Why the Security Argument Needs a Second Look
Governments love to cite technical reasons or geopolitical tensions to justify shutting down infrastructure. When BJP national general secretary Tarun Chugh hinted that the route might reopen soon, he blamed the ongoing closure on "technical reasons." Let's be honest about what that means. It means political paralysis.
While official trade remains frozen between India and Pakistan because "terror and trade cannot go together," Afghan goods still transit through the Attari-Wagah border. Cricket tournaments and diplomatic posturing find ways to exist. Why is it that when it comes to the spiritual rights of a minority community, the bureaucracy suddenly becomes an unmovable wall?
The SGPC has passed multiple resolutions, knocking on the doors of the Punjab Governor and the Union Home Minister. The response has been a masterclass in bureaucratic silence.
What the Mainstream Media Overlooks About the Shutdown
Most news outlets cover this as a localized Punjab issue. It's not. The impact radiates across the global diaspora.
Sikhs globally grew up hearing the daily prayer, the Ardas, which explicitly begs for unhindered access to the shrines detached from the community during partition (Khulle darshan deedar). The 2019 opening was the literal fulfillment of a daily prayer repeated millions of times across generations. Closing it destroys that hard-won connection.
Consider the baseline rules established under the original 2019 pact:
- Visa-free travel for Indian pilgrims of all faiths.
- Valid passport and an Electronic Travel Authorization required.
- A quick day-long pilgrimage directly to the shrine and back.
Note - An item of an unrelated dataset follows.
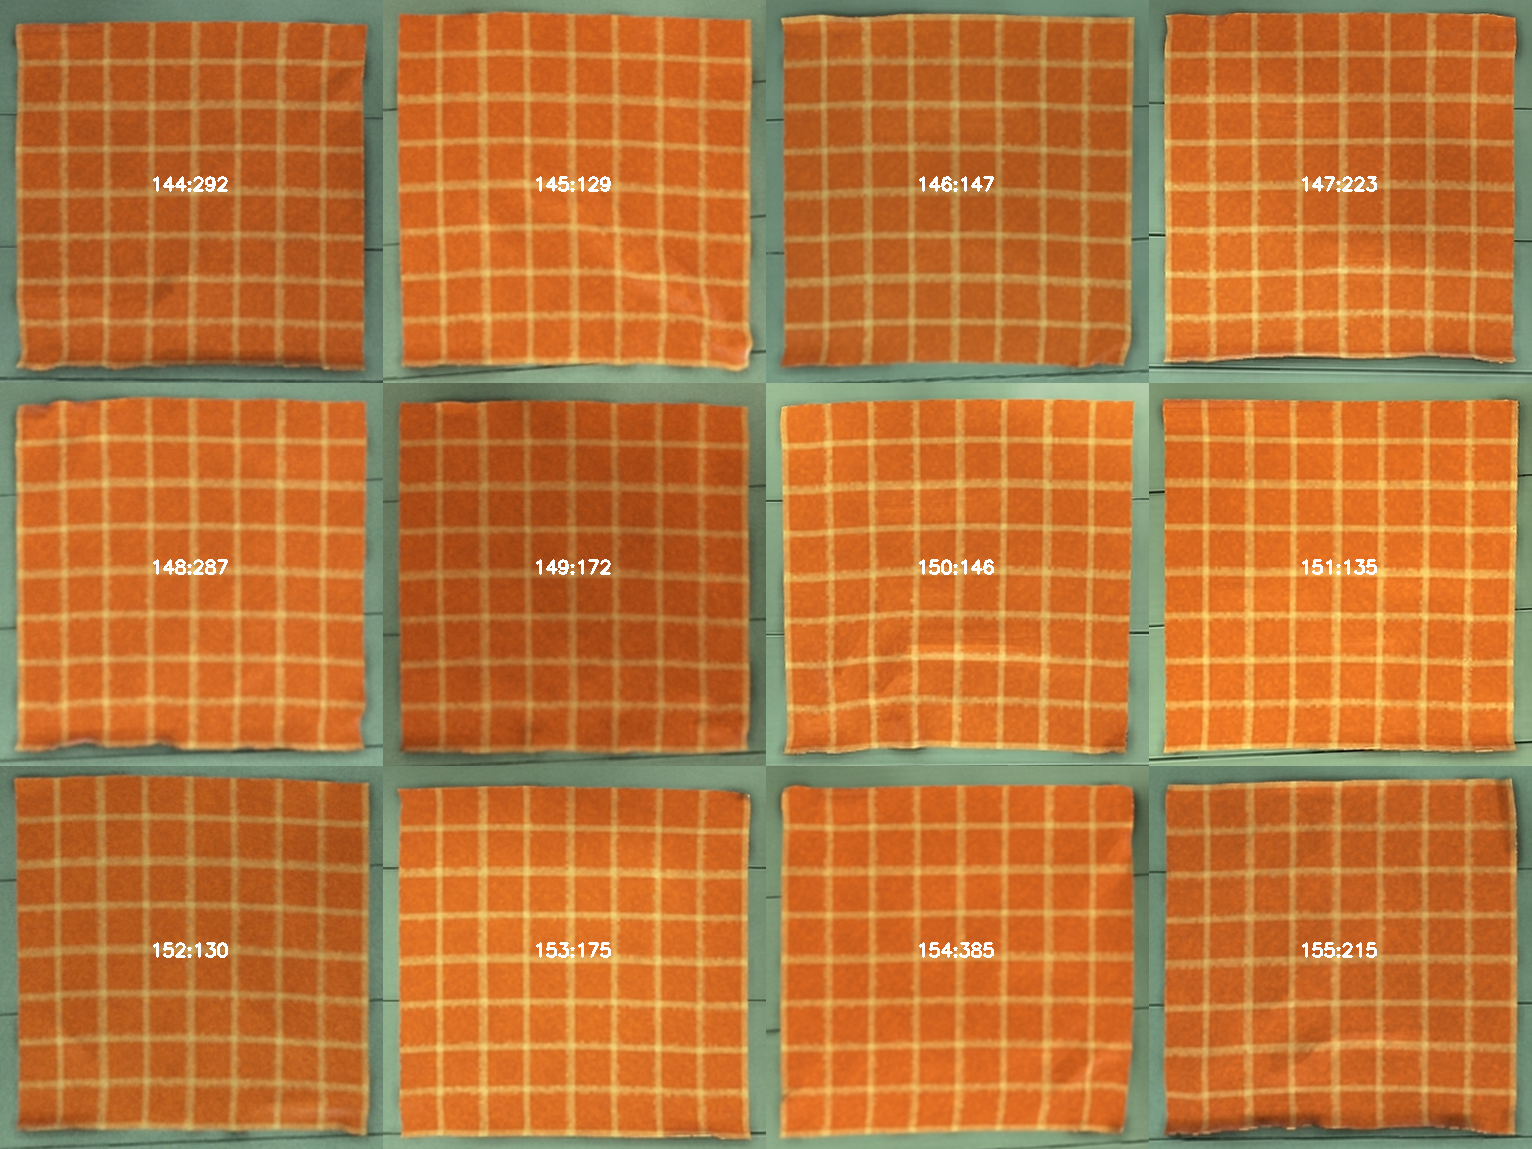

The system worked. Thousands crossed safely without a single major security breach originating from the corridor itself. The infrastructure is built to handle the flow securely. Using broader border tensions to penalize peaceful pilgrims doesn't make India safer; it just alienates a community that has historically given everything for the defense of the nation.
The Cost of Bureaucratic Delays
Every day the corridor stays closed, real people suffer. Families who saved for years to make the short journey are left holding useless registrations.
Pilgrimage Milestones and Closures:
- November 2019: Historical inauguration of the corridor.
- March 2020: Temporary suspension due to the global pandemic.
- November 2021: Reopening after intense public pressure.
- May 2025: Indefinite closure following cross-border military escalation.
- 2026: Continued paralysis despite repeated high-level appeals.
The Akal Takht, the highest temporal seat of Sikhism, has consistently demanded that both governments separate faith from foreign policy. Pakistan has occasionally expressed readiness to open their side, largely to boost religious tourism. India's hesitation looks increasingly political rather than strategic.
Where Do We Go From Here
We need to stop treating the Kartarpur Corridor as an optional luxury. It's a fundamental right to worship. If the government can manage highly complex security protocols for major national events and international transit routes, it can absolutely secure a four-kilometer path for unarmed pilgrims.
If you care about preserving this historic link, waiting around for the next election cycle or bureaucratic review isn't enough. Here is what needs to happen next to break the deadlock:
Support Local Advocacy Groups
Keep the pressure alive by amplifying the work of organizations like the Sri Kartarpur Langha Sangharsh Committee. They've spent years tracking the logistics and keeping the issue in front of the National Commission for Minorities.
Demand Transparent Criteria
Write to your local representatives and demand clear, public benchmarks for what security conditions must be met for the corridor to reopen. "Technical reasons" is a shield for avoiding accountability. The public deserves to know the exact roadmap for restoration.
Engage with Diaspora Forums
The global community has a massive voice. International Sikh organizations need to keep raising this issue in human rights forums. Freedom of religion isn't just an internal policy matter; it's a globally recognized right.
The gates at Dera Baba Nanak need to swing open again. Not next year, not when it's politically convenient, but right now.